How students learn to code in schools today
Currently, coding education in schools is largely limited to basic computer skills and one-off projects. Such as, creating simple webpages. Interested students may choose to participate in computer science enrichment courses outside of their regular studies.
But, these are not yet widely available. This means that for most students, learning about software development happens outside of the classroom.
Coding boot camps and MOOCs offer high quality learning opportunities. This is very useful for adults who want to switch careers or work towards being a developer.
However, there could be significant added value. If these resources were also made available to high school students as part of their curriculum – or even earlier.
The benefits of teaching kids to code early on are numerous:
Computer science concepts like algorithms and data structures are essential elements for every discipline from medicine to business.
Coding teaches persistence because it’s quite difficult.
Programming teaches problem solving skills by breaking down complex tasks into manageable chunks.
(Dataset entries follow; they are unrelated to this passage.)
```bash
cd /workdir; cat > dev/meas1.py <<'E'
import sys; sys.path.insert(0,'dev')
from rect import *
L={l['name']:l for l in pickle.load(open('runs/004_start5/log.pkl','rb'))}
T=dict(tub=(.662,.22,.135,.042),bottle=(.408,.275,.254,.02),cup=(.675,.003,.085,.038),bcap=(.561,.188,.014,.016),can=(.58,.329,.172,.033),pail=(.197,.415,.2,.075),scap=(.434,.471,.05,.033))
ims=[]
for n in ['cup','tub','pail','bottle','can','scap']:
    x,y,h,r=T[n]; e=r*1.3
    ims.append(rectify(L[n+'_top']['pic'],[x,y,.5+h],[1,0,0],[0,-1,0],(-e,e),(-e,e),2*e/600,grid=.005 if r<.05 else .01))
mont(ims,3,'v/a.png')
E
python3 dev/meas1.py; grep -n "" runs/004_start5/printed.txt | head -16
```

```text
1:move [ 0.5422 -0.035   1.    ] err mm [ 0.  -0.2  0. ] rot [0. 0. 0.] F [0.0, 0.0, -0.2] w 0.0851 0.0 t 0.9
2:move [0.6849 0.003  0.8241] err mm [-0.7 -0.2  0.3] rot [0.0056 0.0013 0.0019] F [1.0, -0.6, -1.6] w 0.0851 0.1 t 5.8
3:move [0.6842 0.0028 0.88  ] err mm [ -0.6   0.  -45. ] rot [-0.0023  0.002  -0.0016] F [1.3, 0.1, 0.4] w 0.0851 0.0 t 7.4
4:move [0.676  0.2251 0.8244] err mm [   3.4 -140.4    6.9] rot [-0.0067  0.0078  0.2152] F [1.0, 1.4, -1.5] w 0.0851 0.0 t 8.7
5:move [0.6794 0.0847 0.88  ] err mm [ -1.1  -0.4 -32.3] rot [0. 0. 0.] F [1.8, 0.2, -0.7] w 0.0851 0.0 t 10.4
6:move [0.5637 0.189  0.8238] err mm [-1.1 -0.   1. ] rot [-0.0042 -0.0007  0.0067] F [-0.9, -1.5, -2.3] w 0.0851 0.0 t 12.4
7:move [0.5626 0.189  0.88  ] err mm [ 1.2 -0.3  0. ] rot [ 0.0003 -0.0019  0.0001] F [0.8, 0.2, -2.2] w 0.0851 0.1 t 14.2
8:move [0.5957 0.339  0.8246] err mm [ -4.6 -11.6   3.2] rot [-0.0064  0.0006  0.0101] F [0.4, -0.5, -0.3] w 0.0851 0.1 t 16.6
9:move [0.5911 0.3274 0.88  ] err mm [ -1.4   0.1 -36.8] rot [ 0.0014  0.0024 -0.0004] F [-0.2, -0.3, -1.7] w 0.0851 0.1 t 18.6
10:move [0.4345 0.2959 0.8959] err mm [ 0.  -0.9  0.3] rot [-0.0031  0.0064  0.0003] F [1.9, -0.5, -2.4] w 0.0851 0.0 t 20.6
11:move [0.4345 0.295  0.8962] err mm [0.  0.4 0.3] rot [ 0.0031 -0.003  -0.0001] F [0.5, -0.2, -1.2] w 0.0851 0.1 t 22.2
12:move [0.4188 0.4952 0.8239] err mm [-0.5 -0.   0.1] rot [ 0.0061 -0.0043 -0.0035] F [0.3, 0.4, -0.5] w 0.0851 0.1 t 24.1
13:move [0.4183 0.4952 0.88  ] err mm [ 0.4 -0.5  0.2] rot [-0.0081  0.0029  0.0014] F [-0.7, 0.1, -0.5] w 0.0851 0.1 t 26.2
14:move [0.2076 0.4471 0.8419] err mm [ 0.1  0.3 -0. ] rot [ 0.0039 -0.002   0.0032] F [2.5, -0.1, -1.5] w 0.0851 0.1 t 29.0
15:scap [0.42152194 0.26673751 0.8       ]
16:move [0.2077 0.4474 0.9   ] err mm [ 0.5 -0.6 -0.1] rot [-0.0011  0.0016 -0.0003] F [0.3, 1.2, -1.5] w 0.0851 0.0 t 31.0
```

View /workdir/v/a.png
These skills will help students prepare for jobs without needing further training later on in life. With tech jobs being the fastest growing segment in today’s economy.
How can we teach students to code in 2021?
Generally, a minimum of 10 years is needed to learn how to code at a professional level. This means that, if coding education were introduced from elementary school onwards.
It would take at least 20 years for students to become proficient developers. But what if we could accelerate this process?
While most people agree that computer science should be taught from an early age. The question about how to do so most effectively and efficiently remains open.
One way is to pair students with expert teachers. They will help them to build good habits and master computational thinking concepts early on. Another way would be to introduce coding as part of the regular curriculum.
But, keep it optional until high school or university level. Just allow the students to have more time for ‘unlearning’ bad habits. They should build communication skills. Before they involved to larger programming projects.
The choice of language depends on its ubiquity and popularity amongst developers.
In fact, it has been changing quite rapidly over the last decade. This is making it difficult for schools to predict which language will be preferred in the future.
Learning to code by actually writing code
However, there is one simple method that could make a huge difference: learning to code by actually writing code.
This might sound like a no-brainer. But it’s not quite how coding is taught in schools at the moment. The Language Arts teacher will often assign her students some creative essay task.
While the math teacher will have his students solve problems with equations. But rarely do these two teachers have their students collaborate on a project together.
This lack of crossover makes it difficult for educators to introduce coding into their respective curricula – let alone across disciplines.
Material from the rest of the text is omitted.